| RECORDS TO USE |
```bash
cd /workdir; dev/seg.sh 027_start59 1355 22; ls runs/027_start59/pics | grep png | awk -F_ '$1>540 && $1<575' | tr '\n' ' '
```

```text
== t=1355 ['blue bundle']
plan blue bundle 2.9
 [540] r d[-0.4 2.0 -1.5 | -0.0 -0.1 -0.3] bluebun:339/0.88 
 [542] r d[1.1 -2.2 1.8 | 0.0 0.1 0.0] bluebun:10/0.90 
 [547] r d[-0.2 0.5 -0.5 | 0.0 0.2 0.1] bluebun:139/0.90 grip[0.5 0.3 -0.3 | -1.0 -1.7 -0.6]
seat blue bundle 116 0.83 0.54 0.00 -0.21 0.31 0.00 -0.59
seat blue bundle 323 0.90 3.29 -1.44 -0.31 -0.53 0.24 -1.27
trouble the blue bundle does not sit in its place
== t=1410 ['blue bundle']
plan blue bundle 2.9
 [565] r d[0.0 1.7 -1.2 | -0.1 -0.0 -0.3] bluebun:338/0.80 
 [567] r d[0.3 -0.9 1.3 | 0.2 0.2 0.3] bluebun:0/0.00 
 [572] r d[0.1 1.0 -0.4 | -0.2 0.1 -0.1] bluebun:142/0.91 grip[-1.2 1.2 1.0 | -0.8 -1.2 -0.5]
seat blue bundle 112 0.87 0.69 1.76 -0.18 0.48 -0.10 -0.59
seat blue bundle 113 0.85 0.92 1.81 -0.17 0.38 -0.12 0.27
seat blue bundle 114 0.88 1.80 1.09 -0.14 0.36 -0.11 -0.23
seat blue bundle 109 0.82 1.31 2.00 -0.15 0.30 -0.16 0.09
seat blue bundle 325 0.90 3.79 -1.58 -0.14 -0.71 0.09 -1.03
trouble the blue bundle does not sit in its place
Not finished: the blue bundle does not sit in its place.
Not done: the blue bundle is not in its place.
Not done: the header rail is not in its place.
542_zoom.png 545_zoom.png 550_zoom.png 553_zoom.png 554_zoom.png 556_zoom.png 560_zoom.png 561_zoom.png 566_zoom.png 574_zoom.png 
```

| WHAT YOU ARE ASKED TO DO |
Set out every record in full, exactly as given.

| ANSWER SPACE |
```bash
cd /workdir; dev/seg.sh 027_start59 1355 22; ls runs/027_start59/pics | grep png | awk -F_ '$1>540 && $1<575' | tr '\n' ' '
```

```text
== t=1355 ['blue bundle']
plan blue bundle 2.9
 [540] r d[-0.4 2.0 -1.5 | -0.0 -0.1 -0.3] bluebun:339/0.88 
 [542] r d[1.1 -2.2 1.8 | 0.0 0.1 0.0] bluebun:10/0.90 
 [547] r d[-0.2 0.5 -0.5 | 0.0 0.2 0.1] bluebun:139/0.90 grip[0.5 0.3 -0.3 | -1.0 -1.7 -0.6]
seat blue bundle 116 0.83 0.54 0.00 -0.21 0.31 0.00 -0.59
seat blue bundle 323 0.90 3.29 -1.44 -0.31 -0.53 0.24 -1.27
trouble the blue bundle does not sit in its place
== t=1410 ['blue bundle']
plan blue bundle 2.9
 [565] r d[0.0 1.7 -1.2 | -0.1 -0.0 -0.3] bluebun:338/0.80 
 [567] r d[0.3 -0.9 1.3 | 0.2 0.2 0.3] bluebun:0/0.00 
 [572] r d[0.1 1.0 -0.4 | -0.2 0.1 -0.1] bluebun:142/0.91 grip[-1.2 1.2 1.0 | -0.8 -1.2 -0.5]
seat blue bundle 112 0.87 0.69 1.76 -0.18 0.48 -0.10 -0.59
seat blue bundle 113 0.85 0.92 1.81 -0.17 0.38 -0.12 0.27
seat blue bundle 114 0.88 1.80 1.09 -0.14 0.36 -0.11 -0.23
seat blue bundle 109 0.82 1.31 2.00 -0.15 0.30 -0.16 0.09
seat blue bundle 325 0.90 3.79 -1.58 -0.14 -0.71 0.09 -1.03
trouble the blue bundle does not sit in its place
Not finished: the blue bundle does not sit in its place.
Not done: the blue bundle is not in its place.
Not done: the header rail is not in its place.
542_zoom.png 545_zoom.png 550_zoom.png 553_zoom.png 554_zoom.png 556_zoom.png 560_zoom.png 561_zoom.png 566_zoom.png 574_zoom.png 
```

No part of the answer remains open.